We braced our backs against the curvature of the walls and rested, holding our packs out of the water as we passed the bottle and sucked our cigarettes, listening to the echoing gurgle of the water and the occasional ominous moan from down the pipe, caused by the heavy traffic over the large chamber at the end. That wasn't our destination tonight; Jay is both tall and claustrophobic, and the pipe narrows by nearly a foot halfway there.

Finishing, we stood, stretched, and continued into the dark. Jay, in the lead, stopped suddenly, and I bumped into him. "What the FUCK" he said, and I looked past him into the circular depth. All the hairs on my body stood up. "No fucking way..." my heart was pounding, my brain trying to comprehend what I saw. Katie crowded up behind us, and, startled, said "No shit? What the hell?" right in my ear. Jay pulled out his big flashlight and shined it on the incomprehensible object obstructing the pipe.

It was a guy. In a lawn chair. Just a dude, relaxing in a lawn chair in the dark, more than a half-mile down a water diversion pipe.

Not sure whether it was at all a good idea, we continued toward him, waiting for some acknowledgement or motion or anything to make this less creepy. "Jesus, what if he's dead?" Jay whispered to us, and Katie and I both said "Oh fuck" in unison. As we drew closer I could see that he was wearing a baseball cap, a Hawaiian shirt, and sunglasses. He wasn't dead. There was a magazine in his lap with pictures of very healthy-looking tan girls doing various pornographic things to guys making overly enthusiastic faces. He was a lean man, a bit grizzled, with a moustache and soul patch, and when we came right up on him and stopped, he, not looking at us, raised his hand in a sort of mellow greeting. We all reflexively raised our hands and I said an awkward "Hey". I could see a tattoo on the back of his arm. In upper case, it spelled out the word "PIE".

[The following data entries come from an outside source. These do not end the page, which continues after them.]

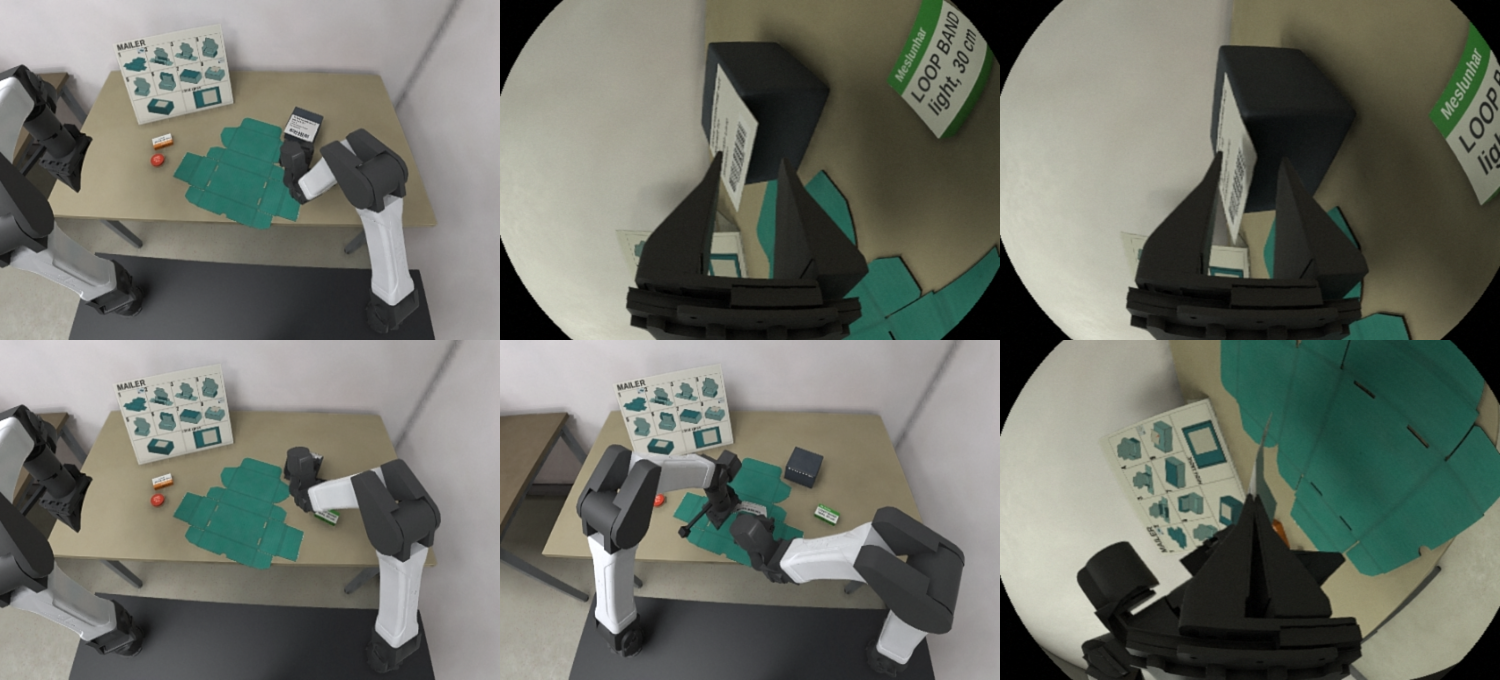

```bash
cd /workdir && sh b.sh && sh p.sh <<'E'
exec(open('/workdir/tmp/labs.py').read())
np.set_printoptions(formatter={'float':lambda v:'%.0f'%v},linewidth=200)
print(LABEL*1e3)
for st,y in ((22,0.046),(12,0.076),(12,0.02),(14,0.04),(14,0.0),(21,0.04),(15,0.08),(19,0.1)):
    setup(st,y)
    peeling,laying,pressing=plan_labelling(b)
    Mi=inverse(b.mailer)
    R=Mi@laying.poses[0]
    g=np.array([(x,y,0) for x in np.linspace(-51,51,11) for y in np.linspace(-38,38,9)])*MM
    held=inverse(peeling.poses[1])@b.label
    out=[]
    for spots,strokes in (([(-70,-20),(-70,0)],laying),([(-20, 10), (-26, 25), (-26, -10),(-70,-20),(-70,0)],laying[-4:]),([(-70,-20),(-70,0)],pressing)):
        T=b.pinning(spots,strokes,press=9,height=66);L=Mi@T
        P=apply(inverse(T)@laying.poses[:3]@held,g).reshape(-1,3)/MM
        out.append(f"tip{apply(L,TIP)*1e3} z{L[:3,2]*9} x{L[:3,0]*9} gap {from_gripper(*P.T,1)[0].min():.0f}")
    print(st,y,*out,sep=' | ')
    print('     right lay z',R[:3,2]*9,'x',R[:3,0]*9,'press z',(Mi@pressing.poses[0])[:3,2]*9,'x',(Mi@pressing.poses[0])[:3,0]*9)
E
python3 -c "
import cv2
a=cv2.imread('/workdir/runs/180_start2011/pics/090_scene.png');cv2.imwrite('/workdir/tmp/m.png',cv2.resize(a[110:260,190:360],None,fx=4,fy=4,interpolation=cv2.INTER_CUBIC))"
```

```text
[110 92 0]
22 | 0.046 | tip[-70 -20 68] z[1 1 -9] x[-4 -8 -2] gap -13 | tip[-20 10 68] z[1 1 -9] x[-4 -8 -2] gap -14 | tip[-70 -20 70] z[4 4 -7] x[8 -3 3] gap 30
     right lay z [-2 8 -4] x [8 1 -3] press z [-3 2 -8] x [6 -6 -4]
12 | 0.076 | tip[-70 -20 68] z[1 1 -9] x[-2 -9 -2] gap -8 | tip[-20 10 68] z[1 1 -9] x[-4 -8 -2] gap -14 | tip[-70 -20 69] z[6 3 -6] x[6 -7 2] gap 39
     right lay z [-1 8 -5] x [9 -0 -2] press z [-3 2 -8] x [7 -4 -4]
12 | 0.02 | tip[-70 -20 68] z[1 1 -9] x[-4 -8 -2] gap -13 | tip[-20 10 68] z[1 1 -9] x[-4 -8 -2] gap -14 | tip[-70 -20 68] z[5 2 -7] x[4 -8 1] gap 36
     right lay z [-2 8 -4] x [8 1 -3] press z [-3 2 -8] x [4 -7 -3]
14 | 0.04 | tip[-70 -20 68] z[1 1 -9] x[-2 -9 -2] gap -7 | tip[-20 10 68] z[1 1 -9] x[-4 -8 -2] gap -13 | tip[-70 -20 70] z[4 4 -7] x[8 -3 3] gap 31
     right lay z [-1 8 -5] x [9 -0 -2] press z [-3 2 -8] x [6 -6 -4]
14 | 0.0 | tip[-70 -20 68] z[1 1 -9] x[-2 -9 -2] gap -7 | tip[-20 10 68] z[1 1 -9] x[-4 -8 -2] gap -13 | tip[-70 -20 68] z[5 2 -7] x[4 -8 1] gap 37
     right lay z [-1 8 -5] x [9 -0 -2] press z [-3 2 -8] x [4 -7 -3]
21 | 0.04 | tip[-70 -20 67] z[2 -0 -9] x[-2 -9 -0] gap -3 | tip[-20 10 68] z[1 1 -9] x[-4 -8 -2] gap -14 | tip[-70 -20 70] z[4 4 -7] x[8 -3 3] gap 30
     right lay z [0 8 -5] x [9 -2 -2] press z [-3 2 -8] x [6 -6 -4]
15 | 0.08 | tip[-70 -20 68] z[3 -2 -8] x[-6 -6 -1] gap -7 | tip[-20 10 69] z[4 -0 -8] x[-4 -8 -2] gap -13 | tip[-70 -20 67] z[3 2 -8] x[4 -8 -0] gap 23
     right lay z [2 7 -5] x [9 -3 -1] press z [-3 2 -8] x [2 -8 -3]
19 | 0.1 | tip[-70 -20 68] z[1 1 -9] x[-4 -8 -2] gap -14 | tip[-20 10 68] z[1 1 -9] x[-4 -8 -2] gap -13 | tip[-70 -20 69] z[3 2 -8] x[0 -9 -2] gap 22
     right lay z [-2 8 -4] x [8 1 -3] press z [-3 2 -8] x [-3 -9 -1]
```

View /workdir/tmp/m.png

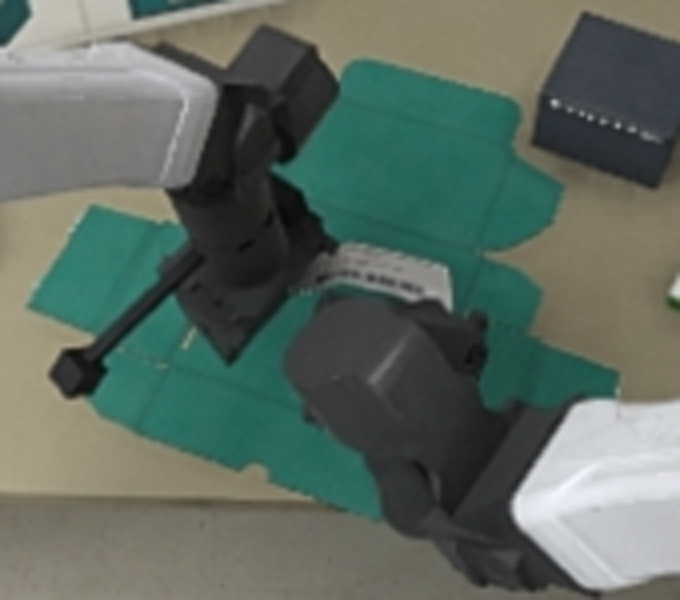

We just sort of stood there dumbfounded for a minute. Finally, Katie turned slowly around and just started walking away. The man raised his hand again in a quasi-wave, and I stammered a barely-vocalized "Bye" before turning to follow her, Jay right on my heels. We didn't say a word until we were back at the car. "I don't know what to do with that experience," Katie said, "I really, really don't."

That about sums it up.
"I'm guessing it was January 2007, a meeting in Bethesda, we got a bag of bees and just started smashing them on the desk," Charles Wick said. "It was very complicated."


Pope Pixie Pickle

thankyou, Nigel, that was cool. :mittens:

Mesozoic Mister Nigel

"I'm guessing it was January 2007, a meeting in Bethesda, we got a bag of bees and just started smashing them on the desk," Charles Wick said. "It was very complicated."


Richter

I like how it's paced and put together.  The little touches give it a very true feel.  (You SURE this didn't actually happen?   :wink: )
Quote from: Eater of Clowns on May 22, 2015, 03:00:53 AM
Anyone ever think about how Richter inhabits the same reality as you and just scream and scream and scream, but in a good way?   :lulz:

Friendly Neighborhood Mentat

Mesozoic Mister Nigel

Thank you! Well, I guess you could say it's based on a true story... ;)
"I'm guessing it was January 2007, a meeting in Bethesda, we got a bag of bees and just started smashing them on the desk," Charles Wick said. "It was very complicated."


Pariah

:mittens:

So what's the actual true story?
Play safe! Ski only in a clockwise direction! Let's all have fun together!

Mesozoic Mister Nigel

Let's just say it's a composite.
"I'm guessing it was January 2007, a meeting in Bethesda, we got a bag of bees and just started smashing them on the desk," Charles Wick said. "It was very complicated."


Jenne


Mesozoic Mister Nigel

"I'm guessing it was January 2007, a meeting in Bethesda, we got a bag of bees and just started smashing them on the desk," Charles Wick said. "It was very complicated."


Mesozoic Mister Nigel

BTW, this is available to use in projects but please let me know first so I can give you the updated/edited version.
"I'm guessing it was January 2007, a meeting in Bethesda, we got a bag of bees and just started smashing them on the desk," Charles Wick said. "It was very complicated."